For brief example, regarding the Eva, Ava or Ada at Le Pavillon, those were the names the NOLA clairvoyants of the ISPR picked up on that day of the initial investigation, there were no other sources. Or – “17″ ghosts at the Bourbon Orleans Hotel? Wow – that’s hysterical and I can only imagine the “source” of that info! But not surprising actually – I’ve watched the dramatic ghost tour guides, while claiming that they actually do paranormal research, tell people to actually shoot photos at the windows of the Bourbon Orleans hotel, while standing outside on the street, with a flash yet, and then these guides tell these tour groups that they actually have real ghosts in their photos because of all the “orbs” created from reflections and flashes! It’s hysterical! lol
However, it makes me laugh to see how some hotels are now “SO HAUNTED” when back in the early and mid-1990s, when the bulk of the investigations were conducted by the ISPR, these properties did not want anyone to know about any ghosts in their closets, like the Hotel Provincial – they were extremely against the idea of being investigated and becoming famous for being haunted.
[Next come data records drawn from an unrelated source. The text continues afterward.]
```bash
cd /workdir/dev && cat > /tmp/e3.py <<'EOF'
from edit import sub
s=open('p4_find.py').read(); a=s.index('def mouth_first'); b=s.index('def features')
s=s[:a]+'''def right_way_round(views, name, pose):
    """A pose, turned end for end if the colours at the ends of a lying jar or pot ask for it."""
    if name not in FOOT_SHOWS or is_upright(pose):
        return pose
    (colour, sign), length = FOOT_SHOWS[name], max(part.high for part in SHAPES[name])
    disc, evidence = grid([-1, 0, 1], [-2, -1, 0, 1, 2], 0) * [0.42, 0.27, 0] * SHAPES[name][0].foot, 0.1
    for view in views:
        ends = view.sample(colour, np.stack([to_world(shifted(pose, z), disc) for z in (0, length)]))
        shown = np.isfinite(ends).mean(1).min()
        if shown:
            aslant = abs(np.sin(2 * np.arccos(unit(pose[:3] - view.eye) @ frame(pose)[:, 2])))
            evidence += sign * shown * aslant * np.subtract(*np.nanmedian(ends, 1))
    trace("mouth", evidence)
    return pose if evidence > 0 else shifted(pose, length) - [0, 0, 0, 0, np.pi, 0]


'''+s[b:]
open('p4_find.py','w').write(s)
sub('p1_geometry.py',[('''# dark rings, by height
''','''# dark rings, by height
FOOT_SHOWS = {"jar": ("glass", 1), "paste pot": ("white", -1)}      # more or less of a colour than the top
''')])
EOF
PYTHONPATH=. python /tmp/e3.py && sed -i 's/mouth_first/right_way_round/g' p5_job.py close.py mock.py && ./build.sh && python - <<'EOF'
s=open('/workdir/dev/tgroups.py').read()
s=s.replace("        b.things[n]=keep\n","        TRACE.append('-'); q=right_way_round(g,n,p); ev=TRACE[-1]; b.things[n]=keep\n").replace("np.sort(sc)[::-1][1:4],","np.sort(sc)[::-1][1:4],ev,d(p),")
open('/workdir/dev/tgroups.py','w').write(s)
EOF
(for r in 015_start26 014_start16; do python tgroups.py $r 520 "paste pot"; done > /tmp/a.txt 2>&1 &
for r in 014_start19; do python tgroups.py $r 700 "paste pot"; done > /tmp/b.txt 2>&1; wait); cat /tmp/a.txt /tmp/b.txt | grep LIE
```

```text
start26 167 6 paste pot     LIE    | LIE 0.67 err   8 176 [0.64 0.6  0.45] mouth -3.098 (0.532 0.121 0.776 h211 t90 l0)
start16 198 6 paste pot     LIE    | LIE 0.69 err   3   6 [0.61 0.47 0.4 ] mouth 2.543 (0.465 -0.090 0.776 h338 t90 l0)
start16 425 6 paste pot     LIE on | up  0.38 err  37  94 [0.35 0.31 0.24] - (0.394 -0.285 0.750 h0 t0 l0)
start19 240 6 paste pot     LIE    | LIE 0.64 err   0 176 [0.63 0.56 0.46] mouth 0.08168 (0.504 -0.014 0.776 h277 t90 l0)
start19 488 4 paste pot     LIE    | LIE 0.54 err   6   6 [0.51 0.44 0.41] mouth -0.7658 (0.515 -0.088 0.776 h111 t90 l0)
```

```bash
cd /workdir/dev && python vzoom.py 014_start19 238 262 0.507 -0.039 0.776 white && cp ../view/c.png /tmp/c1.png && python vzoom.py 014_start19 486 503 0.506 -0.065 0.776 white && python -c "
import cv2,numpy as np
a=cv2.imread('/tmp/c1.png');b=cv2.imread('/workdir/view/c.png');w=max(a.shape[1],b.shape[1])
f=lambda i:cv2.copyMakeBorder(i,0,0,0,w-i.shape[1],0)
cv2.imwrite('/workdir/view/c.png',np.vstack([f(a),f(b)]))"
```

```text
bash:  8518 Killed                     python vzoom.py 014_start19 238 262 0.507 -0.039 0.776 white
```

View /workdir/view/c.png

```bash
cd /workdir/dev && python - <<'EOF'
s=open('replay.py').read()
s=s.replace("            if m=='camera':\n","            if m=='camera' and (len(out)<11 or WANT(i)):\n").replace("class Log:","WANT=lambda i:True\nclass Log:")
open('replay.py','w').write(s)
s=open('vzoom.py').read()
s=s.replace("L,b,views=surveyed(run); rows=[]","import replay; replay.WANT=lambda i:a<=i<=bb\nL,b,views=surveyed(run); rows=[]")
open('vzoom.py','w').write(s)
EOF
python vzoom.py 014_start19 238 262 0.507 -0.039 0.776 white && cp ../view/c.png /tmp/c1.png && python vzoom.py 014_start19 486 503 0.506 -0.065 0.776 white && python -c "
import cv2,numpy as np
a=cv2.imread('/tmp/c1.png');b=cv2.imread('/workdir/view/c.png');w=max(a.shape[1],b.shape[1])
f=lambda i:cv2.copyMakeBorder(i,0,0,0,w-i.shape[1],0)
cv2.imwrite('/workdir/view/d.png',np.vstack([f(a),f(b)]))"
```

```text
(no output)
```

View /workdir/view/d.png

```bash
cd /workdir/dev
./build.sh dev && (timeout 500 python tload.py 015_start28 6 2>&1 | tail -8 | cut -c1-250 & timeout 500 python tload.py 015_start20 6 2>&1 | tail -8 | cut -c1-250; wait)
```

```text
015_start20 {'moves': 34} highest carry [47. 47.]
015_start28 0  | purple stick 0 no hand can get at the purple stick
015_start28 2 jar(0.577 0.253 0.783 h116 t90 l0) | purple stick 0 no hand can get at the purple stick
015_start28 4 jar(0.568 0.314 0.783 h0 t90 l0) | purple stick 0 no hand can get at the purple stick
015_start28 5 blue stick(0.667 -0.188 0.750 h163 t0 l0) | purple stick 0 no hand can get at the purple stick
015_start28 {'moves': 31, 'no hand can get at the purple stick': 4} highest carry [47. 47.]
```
But now that it’s ‘cool to be haunted’, let alone extremely profitable, they’ve all jumped on the bandwagon.
The GHOST EXPEDITIONS(tm) package with GHOST EXPEDITIONS(tm), is available through the Dauphine Orleans Hotel and Le Pavillon Hotel. In fact, GHOST EXPEDITIONS(tm), created by Dr. Larry Montz (1972 founder of the ISPR – International Society for Paranormal Research) is responsible for kicking off the “ghost hunter / paranormal investigator” phenom around the world and was the inspiration for such early paranormal reality shows like FEAR and as recently as CELEBRITY PARANORMAL PROJECT (see websites ISPR.net and GHOST EXPEDITIONS.com for more info).and what created a billion dollar plus paranormal tourism industry.
Now here’s where it comes full circle – what I find most personally interesting is the fact that I stayed at the old Fairmont Hotel in January 1995, during my first visit to New Orleans, which is when I originally met the now world-famous ISPR parapsychologist, Dr. Larry Montz…who had just implemented a few months prior in October 2004, GHOST EXPEDITIONS(tm)!
E.E. Grunewald
Aug 24th, 2009
Thank you for your input and for sharing your knowledge and experience, and perspective. It’s quite intriguing!
Most of my New Orleans research is genealogy-related, so this article was more of an “on the side” thing as far as the research went. Your books sound right up my alley, however, and I plan to check them out sometime.
Your Fairmont experience makes me wonder if Dr. Montz found anything “ghostly” there!